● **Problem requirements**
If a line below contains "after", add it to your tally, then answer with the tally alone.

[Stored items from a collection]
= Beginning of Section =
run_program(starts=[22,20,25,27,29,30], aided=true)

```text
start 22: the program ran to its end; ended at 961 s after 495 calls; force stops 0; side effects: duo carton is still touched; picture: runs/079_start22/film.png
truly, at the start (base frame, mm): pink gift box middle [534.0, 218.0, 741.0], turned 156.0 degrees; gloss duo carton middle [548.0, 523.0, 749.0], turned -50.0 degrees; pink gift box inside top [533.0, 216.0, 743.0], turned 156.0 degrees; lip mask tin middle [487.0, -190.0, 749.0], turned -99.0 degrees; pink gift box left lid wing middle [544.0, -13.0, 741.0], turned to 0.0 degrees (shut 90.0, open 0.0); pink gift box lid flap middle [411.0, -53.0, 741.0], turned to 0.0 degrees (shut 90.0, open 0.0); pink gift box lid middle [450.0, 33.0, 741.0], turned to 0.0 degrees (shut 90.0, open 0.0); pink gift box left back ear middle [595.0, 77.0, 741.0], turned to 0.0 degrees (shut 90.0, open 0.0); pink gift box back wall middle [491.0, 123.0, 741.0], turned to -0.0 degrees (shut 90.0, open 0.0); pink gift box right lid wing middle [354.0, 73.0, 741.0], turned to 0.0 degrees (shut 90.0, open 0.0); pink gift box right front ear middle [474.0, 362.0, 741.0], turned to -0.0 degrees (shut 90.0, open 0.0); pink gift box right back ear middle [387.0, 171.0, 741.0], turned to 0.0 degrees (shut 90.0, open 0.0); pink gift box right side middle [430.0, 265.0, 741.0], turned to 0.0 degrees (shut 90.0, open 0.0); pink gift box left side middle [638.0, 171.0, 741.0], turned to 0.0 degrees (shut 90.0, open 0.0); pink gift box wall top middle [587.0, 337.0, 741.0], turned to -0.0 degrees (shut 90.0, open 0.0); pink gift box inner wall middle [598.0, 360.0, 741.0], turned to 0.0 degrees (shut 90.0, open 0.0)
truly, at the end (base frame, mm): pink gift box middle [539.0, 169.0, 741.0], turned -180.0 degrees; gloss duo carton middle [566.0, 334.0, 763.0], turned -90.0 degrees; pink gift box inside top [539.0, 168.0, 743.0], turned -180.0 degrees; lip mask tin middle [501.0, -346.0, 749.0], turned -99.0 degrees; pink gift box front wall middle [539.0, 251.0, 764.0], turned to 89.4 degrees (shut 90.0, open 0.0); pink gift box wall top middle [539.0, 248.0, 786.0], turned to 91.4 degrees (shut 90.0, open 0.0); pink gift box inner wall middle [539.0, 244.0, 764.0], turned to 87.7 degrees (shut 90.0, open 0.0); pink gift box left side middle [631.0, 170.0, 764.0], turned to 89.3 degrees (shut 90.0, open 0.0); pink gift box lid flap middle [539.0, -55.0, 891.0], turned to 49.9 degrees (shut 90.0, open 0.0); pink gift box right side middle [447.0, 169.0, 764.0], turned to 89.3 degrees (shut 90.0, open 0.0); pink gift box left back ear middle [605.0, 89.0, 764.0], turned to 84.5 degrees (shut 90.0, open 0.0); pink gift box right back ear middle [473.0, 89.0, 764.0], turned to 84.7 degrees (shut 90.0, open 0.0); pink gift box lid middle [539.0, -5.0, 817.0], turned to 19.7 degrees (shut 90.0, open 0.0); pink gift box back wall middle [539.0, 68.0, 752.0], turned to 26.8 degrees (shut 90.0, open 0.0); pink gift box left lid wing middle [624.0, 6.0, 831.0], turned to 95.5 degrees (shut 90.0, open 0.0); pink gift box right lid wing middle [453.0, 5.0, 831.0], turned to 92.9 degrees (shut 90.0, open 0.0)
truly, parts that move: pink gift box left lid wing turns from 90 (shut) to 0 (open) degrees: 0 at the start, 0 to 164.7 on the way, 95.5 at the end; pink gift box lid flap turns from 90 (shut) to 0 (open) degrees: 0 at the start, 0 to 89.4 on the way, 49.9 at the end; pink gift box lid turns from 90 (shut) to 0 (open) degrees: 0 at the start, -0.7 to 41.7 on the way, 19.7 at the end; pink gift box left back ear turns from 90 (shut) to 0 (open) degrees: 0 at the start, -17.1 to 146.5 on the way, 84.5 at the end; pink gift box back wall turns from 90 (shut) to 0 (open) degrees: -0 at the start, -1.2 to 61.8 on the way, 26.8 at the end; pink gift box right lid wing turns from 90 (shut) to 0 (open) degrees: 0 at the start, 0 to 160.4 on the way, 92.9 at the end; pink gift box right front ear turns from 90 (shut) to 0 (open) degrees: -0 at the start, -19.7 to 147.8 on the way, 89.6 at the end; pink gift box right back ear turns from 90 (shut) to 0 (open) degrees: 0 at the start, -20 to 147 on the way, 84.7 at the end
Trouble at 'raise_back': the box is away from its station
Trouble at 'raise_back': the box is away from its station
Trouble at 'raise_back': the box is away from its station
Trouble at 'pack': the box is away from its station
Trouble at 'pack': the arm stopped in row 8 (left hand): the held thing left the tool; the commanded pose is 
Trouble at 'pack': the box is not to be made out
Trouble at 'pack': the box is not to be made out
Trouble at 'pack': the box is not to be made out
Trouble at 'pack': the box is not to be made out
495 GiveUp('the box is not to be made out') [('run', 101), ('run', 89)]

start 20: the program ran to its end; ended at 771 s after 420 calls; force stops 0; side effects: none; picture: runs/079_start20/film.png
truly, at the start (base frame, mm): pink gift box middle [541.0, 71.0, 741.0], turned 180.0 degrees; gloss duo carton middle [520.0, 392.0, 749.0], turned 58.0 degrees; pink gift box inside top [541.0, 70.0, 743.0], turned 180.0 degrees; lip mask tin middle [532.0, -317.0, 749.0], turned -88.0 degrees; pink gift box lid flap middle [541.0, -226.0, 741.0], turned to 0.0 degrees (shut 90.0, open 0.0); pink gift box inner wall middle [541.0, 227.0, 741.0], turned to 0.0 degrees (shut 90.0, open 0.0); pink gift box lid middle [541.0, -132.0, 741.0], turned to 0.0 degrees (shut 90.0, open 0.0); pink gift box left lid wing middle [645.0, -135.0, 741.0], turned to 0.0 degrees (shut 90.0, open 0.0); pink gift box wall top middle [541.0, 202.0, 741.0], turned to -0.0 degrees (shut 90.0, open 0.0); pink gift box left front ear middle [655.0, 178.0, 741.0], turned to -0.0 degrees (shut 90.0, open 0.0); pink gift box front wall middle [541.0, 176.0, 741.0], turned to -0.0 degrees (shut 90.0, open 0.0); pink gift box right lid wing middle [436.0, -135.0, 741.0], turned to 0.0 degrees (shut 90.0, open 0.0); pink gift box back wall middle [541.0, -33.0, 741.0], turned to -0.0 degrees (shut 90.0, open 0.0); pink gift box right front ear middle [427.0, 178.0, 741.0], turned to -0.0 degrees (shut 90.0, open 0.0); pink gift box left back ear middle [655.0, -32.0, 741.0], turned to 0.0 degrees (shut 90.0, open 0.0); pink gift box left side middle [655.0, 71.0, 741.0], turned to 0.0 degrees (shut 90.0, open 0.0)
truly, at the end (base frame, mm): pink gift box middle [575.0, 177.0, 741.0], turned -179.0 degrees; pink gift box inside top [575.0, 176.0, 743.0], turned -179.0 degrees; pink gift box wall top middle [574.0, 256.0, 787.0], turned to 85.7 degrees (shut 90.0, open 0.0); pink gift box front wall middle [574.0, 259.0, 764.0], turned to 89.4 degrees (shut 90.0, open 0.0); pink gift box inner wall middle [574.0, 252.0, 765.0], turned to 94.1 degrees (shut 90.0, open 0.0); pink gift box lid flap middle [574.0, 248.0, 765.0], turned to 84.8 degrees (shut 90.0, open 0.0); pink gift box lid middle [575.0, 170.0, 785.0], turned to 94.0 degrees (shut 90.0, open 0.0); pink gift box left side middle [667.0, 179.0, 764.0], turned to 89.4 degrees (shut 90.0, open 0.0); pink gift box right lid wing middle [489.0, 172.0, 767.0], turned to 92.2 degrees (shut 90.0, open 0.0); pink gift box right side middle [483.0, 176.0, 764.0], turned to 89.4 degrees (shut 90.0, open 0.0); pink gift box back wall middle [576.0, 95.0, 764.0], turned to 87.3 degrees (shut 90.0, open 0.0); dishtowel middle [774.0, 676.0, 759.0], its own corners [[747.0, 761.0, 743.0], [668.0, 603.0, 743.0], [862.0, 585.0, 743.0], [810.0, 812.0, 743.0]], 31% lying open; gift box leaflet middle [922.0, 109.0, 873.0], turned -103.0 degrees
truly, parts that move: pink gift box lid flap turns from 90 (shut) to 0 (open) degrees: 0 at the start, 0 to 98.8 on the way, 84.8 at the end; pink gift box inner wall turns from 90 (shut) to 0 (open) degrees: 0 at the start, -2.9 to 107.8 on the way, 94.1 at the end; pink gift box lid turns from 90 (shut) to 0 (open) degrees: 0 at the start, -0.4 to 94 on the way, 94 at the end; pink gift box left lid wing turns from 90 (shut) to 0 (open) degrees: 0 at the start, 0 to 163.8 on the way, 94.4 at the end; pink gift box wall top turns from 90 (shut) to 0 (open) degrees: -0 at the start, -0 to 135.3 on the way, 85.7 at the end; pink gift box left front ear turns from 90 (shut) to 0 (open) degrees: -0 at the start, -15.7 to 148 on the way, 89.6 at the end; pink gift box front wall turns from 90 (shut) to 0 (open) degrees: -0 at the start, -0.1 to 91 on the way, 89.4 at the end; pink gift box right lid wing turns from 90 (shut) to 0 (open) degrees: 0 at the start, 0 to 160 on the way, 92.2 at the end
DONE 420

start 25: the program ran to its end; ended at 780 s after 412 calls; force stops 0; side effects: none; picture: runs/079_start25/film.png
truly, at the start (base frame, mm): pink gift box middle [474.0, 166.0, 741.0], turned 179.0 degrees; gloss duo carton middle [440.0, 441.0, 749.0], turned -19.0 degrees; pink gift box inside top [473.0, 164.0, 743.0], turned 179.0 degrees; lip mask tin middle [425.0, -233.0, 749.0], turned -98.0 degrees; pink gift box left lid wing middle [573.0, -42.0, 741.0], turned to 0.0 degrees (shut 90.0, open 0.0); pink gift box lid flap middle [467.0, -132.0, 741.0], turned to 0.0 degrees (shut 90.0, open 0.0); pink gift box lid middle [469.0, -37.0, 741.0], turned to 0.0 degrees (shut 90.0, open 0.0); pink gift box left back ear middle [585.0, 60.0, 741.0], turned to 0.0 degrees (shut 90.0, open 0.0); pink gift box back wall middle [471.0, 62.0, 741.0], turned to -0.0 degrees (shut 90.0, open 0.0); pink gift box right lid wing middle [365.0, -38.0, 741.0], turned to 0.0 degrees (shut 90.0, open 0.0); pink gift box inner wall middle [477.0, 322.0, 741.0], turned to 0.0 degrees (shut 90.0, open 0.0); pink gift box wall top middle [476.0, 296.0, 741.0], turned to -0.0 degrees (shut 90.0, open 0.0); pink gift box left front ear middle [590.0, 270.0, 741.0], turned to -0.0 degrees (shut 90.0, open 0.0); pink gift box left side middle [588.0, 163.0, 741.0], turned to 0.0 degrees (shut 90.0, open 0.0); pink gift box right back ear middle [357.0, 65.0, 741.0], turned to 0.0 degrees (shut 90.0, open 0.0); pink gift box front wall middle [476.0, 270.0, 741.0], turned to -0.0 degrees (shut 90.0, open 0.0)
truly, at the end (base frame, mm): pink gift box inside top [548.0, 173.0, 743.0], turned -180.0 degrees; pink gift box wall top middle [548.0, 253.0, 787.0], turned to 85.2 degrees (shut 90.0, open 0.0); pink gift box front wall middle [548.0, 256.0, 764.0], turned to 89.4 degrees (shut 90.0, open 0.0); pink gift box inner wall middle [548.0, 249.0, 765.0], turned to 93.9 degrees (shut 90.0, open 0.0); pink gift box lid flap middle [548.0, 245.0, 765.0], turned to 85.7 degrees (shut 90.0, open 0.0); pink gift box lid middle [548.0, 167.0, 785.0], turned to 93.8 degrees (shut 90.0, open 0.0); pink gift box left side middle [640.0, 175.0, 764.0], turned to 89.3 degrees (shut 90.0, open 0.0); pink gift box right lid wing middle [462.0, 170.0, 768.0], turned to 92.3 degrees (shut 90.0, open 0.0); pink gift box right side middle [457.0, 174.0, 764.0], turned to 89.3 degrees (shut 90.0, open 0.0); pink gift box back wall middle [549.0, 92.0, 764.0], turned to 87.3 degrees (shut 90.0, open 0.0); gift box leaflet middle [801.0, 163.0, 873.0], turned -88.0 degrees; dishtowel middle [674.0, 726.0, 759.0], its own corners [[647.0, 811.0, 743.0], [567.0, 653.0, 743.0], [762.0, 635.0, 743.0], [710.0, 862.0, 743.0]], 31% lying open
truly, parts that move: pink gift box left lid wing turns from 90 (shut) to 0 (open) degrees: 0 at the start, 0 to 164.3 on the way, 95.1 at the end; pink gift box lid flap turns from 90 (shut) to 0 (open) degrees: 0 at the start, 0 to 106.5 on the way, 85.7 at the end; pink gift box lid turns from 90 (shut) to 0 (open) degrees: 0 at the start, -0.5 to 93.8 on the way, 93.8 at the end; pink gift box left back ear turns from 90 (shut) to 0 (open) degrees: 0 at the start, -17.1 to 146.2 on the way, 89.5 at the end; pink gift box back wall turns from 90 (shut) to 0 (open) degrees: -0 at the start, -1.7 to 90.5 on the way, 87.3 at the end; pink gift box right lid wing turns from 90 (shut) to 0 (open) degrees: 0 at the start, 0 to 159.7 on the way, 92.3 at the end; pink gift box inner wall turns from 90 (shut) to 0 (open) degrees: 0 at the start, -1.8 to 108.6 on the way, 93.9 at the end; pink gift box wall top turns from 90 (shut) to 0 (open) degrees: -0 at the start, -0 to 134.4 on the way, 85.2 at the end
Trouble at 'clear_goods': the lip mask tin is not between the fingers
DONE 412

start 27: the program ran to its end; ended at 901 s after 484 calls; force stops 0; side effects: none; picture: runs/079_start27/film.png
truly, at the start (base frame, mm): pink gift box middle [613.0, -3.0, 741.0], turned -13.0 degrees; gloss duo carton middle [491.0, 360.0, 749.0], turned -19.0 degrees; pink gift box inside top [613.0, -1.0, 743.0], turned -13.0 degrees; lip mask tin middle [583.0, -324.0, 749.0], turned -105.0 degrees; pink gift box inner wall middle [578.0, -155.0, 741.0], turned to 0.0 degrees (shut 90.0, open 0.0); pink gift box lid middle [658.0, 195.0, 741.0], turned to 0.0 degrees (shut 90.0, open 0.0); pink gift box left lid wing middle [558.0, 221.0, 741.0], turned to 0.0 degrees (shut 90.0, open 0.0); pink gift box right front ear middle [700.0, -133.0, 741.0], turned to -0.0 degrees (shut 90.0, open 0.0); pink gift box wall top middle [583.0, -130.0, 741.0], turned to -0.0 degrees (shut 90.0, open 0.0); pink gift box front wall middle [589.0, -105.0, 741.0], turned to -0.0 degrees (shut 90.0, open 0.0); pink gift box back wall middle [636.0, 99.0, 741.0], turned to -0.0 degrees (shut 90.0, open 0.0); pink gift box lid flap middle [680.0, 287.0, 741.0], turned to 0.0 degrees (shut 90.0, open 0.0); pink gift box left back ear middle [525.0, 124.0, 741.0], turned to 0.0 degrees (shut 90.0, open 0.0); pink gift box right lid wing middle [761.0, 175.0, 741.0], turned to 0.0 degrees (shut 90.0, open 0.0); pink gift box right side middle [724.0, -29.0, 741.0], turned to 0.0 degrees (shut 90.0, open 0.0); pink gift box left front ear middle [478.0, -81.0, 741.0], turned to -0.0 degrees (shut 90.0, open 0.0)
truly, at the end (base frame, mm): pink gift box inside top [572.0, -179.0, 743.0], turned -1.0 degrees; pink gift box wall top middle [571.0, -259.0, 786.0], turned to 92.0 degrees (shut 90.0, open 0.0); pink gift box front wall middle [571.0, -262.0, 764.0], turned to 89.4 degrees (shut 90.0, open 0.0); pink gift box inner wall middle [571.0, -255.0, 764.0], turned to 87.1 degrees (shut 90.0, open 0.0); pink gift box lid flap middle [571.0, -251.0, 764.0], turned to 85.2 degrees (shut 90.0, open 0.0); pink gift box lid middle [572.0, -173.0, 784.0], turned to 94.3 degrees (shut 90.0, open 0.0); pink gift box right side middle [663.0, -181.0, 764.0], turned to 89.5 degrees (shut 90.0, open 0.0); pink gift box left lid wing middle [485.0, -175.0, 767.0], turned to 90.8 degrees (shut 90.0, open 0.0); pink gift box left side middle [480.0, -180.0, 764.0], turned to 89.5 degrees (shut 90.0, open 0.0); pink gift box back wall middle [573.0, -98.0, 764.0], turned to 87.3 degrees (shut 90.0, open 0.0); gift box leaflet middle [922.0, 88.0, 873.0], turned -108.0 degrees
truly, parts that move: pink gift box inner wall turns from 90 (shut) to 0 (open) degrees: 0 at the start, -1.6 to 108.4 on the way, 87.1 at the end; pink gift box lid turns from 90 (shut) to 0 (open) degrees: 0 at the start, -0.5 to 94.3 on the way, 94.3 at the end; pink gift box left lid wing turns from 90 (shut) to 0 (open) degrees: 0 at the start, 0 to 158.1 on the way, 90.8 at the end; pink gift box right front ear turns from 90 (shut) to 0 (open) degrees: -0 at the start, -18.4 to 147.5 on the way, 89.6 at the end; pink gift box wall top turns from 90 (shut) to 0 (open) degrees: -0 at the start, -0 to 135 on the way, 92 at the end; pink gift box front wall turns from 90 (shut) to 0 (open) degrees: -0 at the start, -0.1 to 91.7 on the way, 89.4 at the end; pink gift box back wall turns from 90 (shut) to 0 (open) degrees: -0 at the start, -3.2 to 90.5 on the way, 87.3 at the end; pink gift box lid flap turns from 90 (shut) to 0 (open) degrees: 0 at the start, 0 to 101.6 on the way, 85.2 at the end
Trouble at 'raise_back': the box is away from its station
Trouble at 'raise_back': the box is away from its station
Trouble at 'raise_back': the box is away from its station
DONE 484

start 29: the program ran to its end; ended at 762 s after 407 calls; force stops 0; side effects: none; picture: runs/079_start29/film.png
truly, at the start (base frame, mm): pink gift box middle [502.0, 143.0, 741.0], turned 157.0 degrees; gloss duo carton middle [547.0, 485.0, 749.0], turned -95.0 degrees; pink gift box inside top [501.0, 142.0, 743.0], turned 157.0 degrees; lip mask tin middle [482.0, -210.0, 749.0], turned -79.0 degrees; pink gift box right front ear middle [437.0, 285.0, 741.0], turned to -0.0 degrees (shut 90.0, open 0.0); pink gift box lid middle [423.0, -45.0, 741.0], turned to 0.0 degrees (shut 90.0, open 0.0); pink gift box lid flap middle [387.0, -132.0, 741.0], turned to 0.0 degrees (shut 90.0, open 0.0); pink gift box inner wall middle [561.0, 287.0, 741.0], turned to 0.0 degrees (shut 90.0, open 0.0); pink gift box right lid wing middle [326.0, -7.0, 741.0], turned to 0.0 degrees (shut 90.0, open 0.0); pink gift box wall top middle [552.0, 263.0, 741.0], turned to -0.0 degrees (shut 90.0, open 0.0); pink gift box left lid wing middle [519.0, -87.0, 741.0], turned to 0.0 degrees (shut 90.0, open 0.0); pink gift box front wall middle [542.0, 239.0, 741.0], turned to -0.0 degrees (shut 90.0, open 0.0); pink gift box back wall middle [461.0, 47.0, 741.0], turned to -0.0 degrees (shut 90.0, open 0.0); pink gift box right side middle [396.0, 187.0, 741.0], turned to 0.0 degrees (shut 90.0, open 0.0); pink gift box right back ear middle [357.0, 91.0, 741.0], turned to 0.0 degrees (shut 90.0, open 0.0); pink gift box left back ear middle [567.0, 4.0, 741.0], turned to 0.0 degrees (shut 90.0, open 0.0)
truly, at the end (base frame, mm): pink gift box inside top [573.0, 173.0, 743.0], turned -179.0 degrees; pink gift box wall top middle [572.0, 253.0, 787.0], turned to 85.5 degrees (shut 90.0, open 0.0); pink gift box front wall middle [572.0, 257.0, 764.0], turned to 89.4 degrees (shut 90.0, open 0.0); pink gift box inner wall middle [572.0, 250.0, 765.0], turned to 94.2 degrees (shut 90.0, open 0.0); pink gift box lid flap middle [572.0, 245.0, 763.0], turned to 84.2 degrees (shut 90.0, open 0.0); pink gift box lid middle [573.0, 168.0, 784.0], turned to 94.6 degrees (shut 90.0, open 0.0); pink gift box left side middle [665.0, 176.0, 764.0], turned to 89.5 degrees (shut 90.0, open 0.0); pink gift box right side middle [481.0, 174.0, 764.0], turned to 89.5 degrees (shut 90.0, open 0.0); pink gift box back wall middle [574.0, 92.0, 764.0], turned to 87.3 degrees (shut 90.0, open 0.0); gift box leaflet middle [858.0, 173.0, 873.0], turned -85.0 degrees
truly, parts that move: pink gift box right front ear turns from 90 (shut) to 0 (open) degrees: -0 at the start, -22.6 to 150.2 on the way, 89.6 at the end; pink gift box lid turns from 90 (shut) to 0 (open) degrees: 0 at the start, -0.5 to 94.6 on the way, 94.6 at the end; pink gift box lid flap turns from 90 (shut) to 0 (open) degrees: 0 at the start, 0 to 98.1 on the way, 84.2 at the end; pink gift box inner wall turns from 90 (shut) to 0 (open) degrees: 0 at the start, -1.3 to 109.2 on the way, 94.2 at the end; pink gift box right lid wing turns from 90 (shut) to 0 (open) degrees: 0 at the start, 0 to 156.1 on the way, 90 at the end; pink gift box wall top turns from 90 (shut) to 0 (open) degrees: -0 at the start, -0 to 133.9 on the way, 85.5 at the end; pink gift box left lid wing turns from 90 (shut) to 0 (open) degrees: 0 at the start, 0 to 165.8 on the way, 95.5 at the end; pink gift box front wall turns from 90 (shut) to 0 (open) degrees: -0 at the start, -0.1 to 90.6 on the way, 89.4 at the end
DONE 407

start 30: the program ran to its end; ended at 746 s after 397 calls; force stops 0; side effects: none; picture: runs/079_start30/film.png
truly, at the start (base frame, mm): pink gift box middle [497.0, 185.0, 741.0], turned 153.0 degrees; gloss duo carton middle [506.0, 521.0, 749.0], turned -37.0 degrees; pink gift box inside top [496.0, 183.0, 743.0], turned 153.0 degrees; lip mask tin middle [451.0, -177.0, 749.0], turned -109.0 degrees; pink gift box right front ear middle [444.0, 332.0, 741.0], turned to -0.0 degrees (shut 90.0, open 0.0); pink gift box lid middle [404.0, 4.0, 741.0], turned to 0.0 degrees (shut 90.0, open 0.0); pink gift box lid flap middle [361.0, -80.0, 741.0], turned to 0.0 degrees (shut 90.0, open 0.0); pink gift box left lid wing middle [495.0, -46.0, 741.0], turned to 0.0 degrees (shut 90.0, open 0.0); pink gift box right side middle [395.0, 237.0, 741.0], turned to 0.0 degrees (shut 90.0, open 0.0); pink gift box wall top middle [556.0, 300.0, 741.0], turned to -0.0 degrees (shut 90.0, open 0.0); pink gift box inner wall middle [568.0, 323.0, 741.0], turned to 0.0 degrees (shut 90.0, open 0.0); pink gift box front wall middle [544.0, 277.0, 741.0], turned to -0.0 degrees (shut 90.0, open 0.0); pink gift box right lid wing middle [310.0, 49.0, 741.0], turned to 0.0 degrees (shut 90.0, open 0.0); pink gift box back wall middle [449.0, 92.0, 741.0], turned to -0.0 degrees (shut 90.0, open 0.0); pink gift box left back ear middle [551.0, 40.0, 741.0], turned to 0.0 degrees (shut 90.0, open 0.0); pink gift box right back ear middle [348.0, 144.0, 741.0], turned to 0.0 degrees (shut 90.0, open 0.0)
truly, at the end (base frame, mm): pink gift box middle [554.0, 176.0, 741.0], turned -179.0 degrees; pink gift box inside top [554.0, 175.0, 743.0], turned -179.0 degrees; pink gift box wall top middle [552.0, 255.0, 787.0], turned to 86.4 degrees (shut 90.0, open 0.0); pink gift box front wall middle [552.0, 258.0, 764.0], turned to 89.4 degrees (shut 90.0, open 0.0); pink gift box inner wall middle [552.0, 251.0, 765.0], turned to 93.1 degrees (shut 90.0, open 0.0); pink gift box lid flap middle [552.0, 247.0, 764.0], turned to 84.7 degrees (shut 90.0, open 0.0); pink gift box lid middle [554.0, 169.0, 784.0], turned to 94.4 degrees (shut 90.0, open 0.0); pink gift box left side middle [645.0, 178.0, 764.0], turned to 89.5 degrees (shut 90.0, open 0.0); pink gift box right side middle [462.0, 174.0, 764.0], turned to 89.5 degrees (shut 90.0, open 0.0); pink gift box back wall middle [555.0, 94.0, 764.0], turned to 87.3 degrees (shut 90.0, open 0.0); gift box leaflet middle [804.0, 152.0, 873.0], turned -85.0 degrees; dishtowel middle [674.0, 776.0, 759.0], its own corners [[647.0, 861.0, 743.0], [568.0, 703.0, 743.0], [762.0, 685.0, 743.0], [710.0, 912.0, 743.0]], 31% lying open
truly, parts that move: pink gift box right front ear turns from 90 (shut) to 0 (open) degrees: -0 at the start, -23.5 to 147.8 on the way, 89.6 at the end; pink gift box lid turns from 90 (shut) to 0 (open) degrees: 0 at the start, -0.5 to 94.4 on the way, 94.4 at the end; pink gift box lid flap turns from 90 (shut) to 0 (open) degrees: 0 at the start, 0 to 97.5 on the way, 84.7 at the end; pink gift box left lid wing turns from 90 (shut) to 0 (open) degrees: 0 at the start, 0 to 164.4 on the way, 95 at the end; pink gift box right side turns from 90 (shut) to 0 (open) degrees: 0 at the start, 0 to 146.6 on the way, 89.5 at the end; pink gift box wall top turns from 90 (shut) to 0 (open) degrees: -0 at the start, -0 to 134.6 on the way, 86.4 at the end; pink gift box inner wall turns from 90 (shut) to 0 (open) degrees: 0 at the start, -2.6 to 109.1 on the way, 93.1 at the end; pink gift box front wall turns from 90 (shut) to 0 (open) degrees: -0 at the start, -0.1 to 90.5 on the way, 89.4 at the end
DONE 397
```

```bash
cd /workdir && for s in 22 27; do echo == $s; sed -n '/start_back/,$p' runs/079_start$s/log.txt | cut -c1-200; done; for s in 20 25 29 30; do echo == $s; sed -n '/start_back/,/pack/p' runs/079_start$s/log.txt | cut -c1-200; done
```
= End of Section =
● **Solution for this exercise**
6